Simultaneous antegrade and retrograde imaging and endoscopy performed with proper technique clearly defines the length and location of the defect. Other imaging modalities that can be used include magnetic resonance imaging and ultrasonography. However, we have never found an indication to perform these additional tests. Fluoroscopy offers the advantage of dynamic real-time imaging. However, disadvantages include a reduced field of view and decreased resolution compared with conventional radiographs. We prefer flat plate imaging using digital cassettes that can be digitized and stored electronically and also printed on 14 × 17 film. Although magnification and positioning can influence the scale, we have observed that the length of the obliteration measured directly on the film accurately corresponds to the length of the defect at the time of surgery. Most defects are 1 to 3 cm in length and within the membranous urethra, with possible extension into the most proximal bulbar urethra. Although pelvic fracture trauma typically injures the posterior urethra, if there is also straddle trauma at the time of the pelvic fracture, the injury can be to the bulbar urethra. The specific location of the injury can influence the management.
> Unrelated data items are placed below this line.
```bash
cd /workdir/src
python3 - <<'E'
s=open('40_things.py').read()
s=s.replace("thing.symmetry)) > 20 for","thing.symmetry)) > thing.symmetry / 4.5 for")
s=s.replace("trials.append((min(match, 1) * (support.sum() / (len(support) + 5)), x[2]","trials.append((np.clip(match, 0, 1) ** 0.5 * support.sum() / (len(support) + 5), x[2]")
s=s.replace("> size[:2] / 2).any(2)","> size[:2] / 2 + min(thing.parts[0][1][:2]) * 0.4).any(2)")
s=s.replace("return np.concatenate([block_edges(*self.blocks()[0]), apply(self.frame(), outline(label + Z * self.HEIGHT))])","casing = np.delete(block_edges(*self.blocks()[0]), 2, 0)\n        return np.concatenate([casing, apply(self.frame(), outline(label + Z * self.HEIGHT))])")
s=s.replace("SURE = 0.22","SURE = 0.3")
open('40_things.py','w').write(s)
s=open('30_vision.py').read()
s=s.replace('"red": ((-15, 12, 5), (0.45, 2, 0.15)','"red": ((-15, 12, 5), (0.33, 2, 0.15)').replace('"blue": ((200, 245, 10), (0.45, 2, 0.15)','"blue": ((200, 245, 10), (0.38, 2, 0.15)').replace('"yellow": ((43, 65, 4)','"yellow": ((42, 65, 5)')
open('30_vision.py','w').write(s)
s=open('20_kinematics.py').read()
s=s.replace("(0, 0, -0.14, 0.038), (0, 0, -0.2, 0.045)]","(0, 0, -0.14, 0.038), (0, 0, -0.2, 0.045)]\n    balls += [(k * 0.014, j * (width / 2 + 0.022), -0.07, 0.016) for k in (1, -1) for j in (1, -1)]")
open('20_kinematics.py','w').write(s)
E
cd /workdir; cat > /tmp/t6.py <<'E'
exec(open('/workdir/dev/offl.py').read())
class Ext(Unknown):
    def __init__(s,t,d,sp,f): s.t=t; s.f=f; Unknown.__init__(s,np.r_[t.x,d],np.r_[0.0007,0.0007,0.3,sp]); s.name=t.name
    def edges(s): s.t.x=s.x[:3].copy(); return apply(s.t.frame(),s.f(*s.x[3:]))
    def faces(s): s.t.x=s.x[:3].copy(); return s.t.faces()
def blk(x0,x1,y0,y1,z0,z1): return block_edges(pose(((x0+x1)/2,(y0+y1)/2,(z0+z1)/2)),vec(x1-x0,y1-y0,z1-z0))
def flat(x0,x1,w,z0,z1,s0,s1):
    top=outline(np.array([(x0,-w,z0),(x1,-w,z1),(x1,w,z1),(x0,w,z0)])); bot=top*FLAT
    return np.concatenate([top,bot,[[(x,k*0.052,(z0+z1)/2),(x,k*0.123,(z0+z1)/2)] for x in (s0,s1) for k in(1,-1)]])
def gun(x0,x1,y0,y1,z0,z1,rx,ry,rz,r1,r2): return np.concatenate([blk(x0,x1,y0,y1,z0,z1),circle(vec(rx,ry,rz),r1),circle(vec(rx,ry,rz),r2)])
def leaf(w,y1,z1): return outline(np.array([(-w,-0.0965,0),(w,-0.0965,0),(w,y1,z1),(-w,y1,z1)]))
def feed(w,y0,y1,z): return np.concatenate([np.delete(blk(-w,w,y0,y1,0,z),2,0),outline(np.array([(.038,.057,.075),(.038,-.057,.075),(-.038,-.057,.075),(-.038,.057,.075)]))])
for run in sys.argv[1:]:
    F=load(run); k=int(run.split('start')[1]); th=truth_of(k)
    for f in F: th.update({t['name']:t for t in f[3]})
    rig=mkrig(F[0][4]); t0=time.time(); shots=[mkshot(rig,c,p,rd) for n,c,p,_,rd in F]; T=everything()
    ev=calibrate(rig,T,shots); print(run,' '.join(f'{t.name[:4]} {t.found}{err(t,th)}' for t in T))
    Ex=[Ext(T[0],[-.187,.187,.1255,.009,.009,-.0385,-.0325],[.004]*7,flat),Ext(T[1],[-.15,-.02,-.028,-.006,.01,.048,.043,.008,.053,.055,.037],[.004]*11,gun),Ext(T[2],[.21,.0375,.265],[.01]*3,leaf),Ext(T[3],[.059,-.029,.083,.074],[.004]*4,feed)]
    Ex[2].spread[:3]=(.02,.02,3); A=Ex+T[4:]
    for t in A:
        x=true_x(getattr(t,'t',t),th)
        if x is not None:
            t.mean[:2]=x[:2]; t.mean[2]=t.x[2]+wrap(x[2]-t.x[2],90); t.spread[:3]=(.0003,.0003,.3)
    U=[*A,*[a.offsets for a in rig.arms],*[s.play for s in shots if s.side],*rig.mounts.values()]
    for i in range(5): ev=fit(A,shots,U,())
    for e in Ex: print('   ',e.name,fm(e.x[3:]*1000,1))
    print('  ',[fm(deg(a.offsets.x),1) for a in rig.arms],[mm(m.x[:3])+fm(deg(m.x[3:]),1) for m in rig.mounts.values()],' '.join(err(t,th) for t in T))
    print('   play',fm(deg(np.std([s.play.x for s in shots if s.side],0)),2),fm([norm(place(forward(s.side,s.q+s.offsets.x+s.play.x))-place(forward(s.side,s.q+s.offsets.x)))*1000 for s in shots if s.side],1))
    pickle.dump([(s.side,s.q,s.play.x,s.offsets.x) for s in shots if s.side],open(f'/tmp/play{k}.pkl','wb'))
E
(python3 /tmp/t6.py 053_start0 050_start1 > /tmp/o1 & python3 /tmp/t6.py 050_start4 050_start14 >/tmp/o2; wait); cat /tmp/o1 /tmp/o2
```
For example, a man who sustained pelvic fracture trauma during a race car accident was found to have significant extravasation on an RUG on the day of the injury and was managed with a laterally placed suprapubic tube. Delayed imaging and antegrade cystoscopy confirmed a proximal bulbar urethral defect and a normal membranous urethra ( Fig. 5 ). Although both traumatic proximal bulbar and membranous disruptions are managed with excision and primary anastomosis, bulbar urethroplasty does not require antegrade access to facilitate identification of the patent proximal segment. If the injury were membranous, then a new midline suprapubic tube would have been placed to facilitate subsequent antegrade access to the proximal segment at the time of posterior urethroplasty. However, because antegrade access is not required for bulbar urethroplasty, the placement of a new midline tube was not required.